Sunday, 9 June 2013

Copyright Trolls!

American Court Ran out of Patience with Commercial Invoicing

It seems that the courts of the United States are losing patience with copyright troll firms, who may find themselves on the wrong side of the law.
A good example of the recent days is Prenda Law, which believed it would be a wizard wheeze to act on behalf of porn firms. Their model of commercial invoicing was nothing difficult: they found a list of IP addresses which downloaded the copyrighted content and threatened to sue them for hundreds of thousands. After this, the firm suggested to pay a much lower out of court settlement. As you can guess, the threat of a lawsuit was only used to scare Internet users into paying nominal settlement fees.
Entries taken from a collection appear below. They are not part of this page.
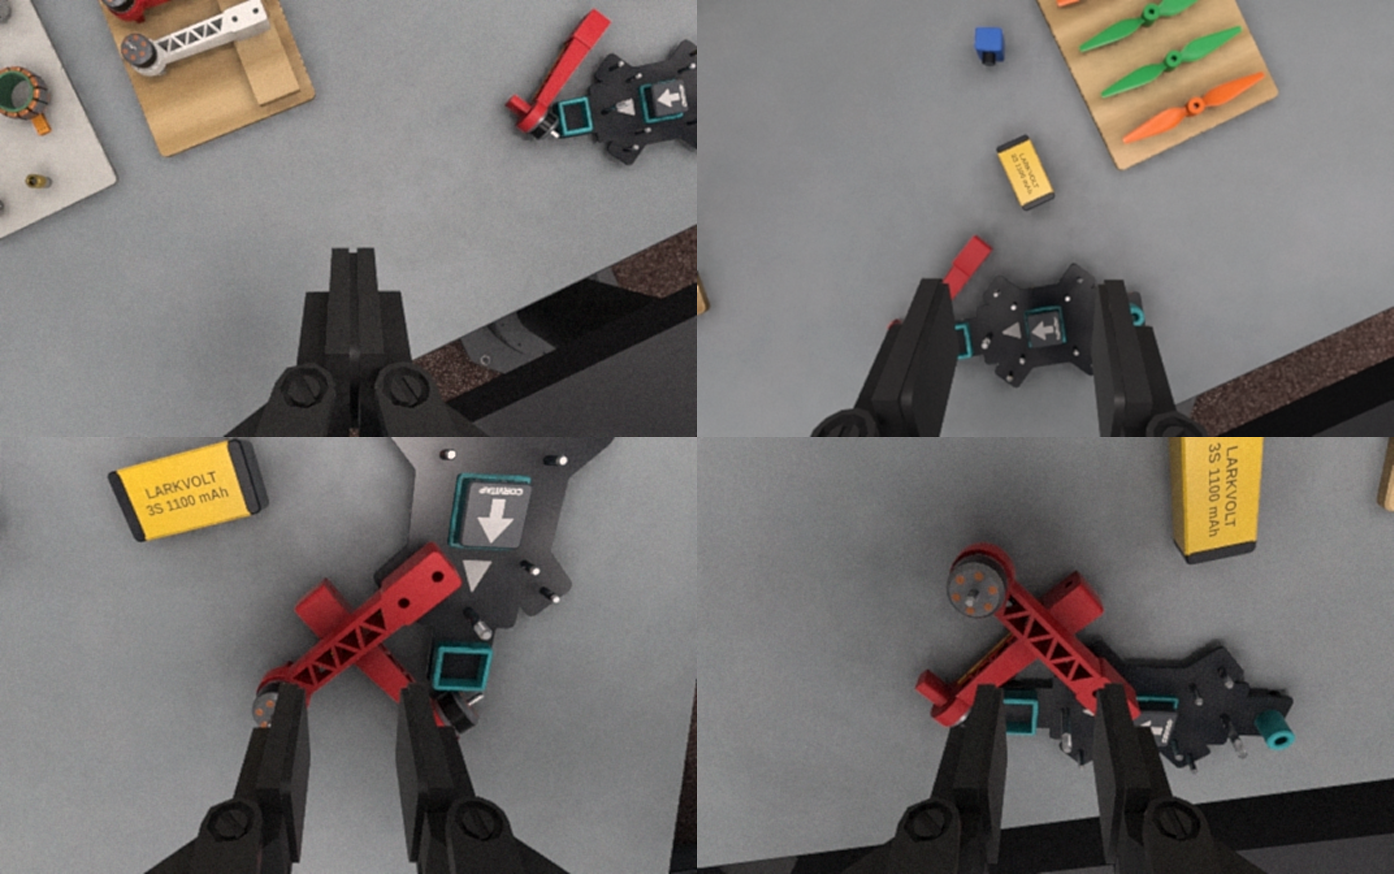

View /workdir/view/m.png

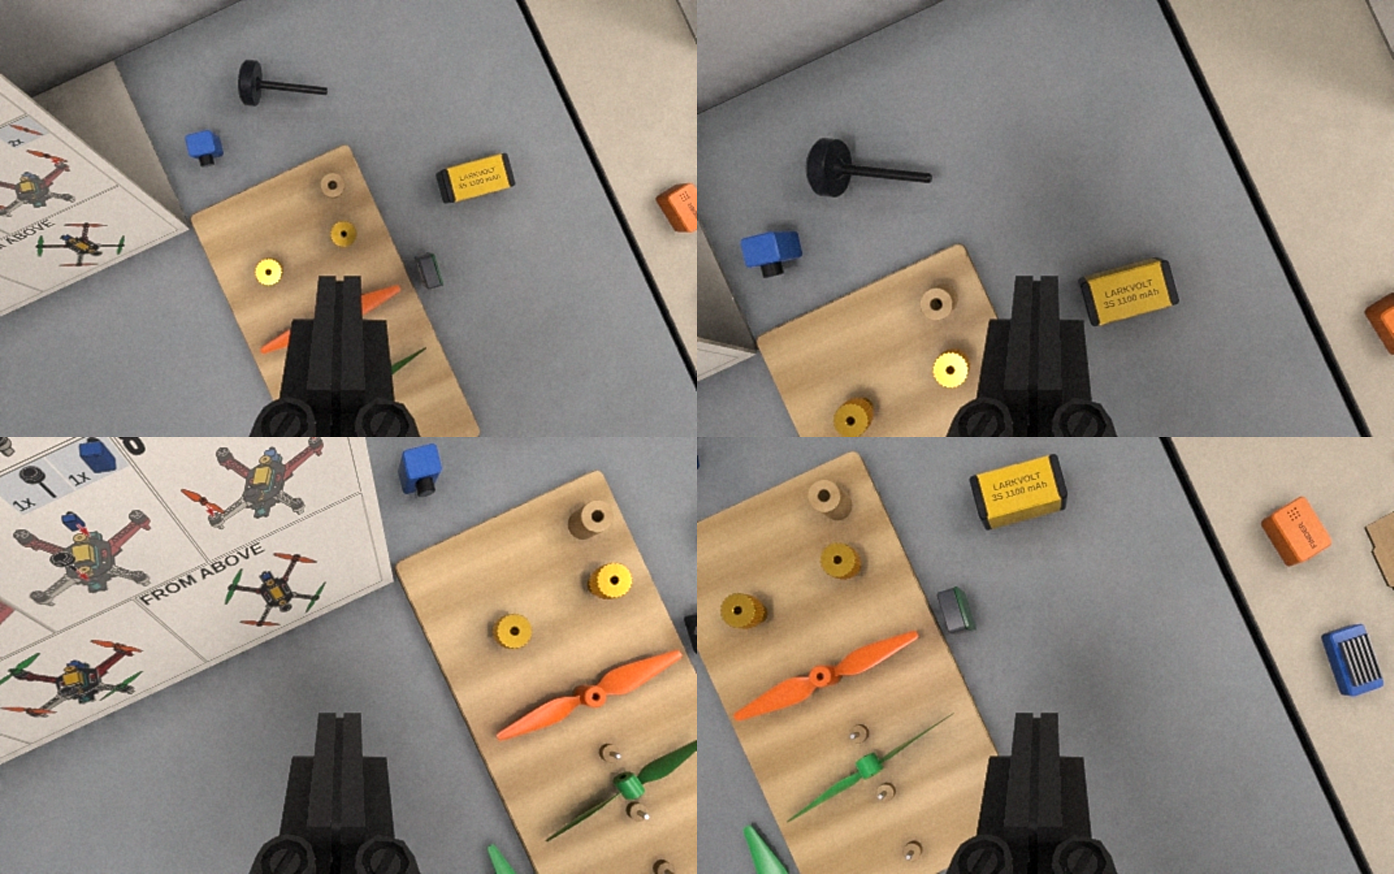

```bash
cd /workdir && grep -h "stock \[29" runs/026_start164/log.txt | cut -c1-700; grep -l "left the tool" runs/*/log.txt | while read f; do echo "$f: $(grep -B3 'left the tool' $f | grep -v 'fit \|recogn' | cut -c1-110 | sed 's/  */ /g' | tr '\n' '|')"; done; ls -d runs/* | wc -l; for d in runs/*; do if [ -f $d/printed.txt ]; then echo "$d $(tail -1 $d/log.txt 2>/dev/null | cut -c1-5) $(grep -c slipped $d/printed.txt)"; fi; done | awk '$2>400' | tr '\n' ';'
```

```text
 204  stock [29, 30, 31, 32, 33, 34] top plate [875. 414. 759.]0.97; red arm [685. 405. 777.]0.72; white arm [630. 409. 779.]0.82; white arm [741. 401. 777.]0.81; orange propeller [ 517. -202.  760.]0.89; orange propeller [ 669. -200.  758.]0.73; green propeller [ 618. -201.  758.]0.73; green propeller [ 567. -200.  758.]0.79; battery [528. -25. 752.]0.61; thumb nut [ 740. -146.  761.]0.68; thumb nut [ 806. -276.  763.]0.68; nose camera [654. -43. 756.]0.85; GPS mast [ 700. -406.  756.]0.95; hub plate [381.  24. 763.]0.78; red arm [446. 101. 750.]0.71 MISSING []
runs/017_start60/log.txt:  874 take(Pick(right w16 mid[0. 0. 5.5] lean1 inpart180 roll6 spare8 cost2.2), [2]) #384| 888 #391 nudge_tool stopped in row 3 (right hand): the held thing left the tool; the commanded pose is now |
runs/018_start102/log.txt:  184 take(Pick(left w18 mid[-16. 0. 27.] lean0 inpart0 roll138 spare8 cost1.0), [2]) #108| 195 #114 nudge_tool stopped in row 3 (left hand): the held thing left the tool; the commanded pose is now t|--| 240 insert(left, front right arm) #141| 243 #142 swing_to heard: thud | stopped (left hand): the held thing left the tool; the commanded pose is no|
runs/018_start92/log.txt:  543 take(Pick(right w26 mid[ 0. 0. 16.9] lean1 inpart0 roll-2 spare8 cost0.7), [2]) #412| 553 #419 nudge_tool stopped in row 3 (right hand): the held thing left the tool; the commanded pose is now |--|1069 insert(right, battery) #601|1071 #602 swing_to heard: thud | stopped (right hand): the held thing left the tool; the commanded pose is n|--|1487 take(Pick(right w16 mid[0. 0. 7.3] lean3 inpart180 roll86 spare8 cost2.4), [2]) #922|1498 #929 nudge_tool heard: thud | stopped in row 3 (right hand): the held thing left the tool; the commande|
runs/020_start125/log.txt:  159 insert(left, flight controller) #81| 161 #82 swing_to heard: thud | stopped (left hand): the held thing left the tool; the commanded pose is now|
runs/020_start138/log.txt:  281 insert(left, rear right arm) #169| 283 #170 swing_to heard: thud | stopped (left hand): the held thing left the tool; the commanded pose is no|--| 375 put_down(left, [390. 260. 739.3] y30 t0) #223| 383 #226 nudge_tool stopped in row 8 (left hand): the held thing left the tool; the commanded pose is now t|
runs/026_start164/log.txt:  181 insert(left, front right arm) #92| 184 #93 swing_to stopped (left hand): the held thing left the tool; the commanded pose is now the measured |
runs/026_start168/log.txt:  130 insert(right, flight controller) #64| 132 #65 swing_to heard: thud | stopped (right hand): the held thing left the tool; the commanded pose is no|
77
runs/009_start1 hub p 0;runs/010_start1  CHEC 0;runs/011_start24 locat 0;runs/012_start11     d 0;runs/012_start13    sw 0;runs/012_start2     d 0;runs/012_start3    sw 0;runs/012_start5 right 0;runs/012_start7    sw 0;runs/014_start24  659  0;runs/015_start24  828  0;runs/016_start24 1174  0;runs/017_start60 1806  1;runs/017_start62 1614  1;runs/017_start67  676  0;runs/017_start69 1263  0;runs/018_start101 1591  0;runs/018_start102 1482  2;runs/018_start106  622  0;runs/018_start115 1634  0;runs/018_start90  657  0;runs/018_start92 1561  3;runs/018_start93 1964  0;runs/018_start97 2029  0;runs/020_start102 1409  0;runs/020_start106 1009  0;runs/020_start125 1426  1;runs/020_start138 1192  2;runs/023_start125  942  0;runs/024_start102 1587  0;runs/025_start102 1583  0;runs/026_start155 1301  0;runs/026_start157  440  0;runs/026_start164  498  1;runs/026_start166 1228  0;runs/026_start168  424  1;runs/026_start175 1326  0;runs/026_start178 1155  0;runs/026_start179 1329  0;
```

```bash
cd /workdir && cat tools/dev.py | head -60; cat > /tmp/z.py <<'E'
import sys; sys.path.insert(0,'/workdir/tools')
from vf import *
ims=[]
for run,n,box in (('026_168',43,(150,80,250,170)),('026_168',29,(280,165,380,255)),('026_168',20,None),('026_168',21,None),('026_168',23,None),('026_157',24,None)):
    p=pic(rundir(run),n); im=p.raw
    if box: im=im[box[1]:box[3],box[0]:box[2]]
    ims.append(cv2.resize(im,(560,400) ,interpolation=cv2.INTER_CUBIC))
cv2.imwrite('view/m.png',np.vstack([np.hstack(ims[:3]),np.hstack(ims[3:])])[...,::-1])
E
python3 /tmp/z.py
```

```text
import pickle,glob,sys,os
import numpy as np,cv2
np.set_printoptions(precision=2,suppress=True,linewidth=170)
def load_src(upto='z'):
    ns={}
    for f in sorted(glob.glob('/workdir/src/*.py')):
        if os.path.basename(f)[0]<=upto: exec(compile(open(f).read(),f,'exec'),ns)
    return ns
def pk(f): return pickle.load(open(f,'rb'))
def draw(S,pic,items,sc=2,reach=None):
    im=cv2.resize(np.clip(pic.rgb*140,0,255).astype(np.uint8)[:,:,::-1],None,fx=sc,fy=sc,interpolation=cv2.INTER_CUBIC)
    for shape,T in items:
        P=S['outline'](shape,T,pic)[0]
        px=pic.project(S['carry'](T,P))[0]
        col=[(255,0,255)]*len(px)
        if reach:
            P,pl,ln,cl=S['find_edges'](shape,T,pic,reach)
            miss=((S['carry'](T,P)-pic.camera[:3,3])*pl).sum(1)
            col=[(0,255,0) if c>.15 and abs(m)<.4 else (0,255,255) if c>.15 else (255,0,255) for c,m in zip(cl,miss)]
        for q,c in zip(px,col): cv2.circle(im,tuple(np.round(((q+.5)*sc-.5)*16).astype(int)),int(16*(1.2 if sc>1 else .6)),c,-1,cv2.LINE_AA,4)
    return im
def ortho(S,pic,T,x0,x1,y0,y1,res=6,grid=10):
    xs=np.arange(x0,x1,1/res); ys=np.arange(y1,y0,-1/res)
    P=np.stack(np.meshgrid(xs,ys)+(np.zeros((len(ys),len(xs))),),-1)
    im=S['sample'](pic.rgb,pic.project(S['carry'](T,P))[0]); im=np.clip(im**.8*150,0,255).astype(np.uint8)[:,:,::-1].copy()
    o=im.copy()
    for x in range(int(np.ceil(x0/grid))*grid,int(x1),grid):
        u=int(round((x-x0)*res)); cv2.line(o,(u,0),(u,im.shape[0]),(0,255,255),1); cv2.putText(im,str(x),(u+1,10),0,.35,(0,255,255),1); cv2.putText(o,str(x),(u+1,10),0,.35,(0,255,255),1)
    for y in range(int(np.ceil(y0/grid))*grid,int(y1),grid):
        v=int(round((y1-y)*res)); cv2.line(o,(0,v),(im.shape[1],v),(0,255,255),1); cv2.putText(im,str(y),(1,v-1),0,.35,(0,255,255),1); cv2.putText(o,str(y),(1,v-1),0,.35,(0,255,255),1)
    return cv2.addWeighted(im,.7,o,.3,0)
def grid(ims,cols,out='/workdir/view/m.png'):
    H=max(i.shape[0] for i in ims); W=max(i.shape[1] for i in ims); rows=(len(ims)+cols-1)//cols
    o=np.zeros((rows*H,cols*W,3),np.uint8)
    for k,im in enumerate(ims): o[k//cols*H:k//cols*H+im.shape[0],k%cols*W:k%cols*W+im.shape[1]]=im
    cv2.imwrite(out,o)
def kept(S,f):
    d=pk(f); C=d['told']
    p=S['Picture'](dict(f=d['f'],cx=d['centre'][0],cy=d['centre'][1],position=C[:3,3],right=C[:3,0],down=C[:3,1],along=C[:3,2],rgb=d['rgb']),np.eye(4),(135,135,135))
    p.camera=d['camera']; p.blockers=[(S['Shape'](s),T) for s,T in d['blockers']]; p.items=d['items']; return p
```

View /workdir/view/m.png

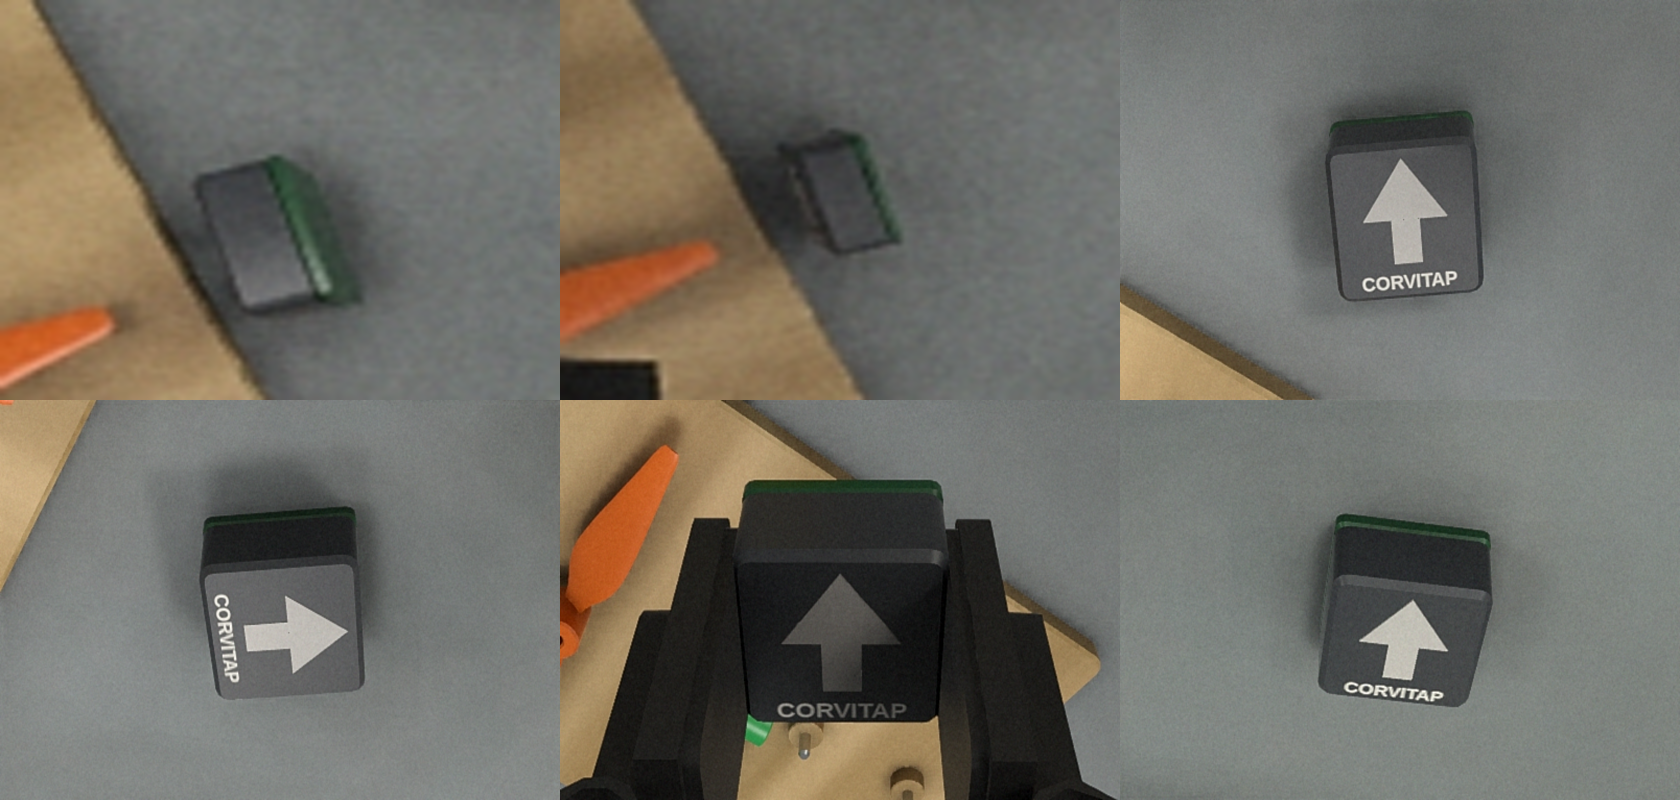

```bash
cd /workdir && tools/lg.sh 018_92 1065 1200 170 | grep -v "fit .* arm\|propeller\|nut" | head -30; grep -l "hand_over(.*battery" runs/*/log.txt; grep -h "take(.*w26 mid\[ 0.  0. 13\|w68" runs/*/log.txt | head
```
Prenda was doing well until one of the judges in Los Angeles claimed that enough was enough. Otis Wright demanded Prenda lawyers to explain their strategy in filing lawsuits involving hundreds of web users alleged of infringing porn film copyrights. Instead of answering to the judge, Prenda lawyers behaved very strange and pleaded the Fifth Amendment claiming that they would be incriminating themselves.

So, Prenda Law might be regretting the fact that it ended up in Wright’s court, because he ruled last year that copyright trolling was “essentially an extortion scheme” and claimed that the plaintiffs gamble that many defendants will send back a nuisance-value check to the plaintiff. The rewards were revealed by Prenda attorney, who bragged he had managed to collect $15 million settling such lawsuits. Of course, people would prefer to pay over going public in their porn downloads.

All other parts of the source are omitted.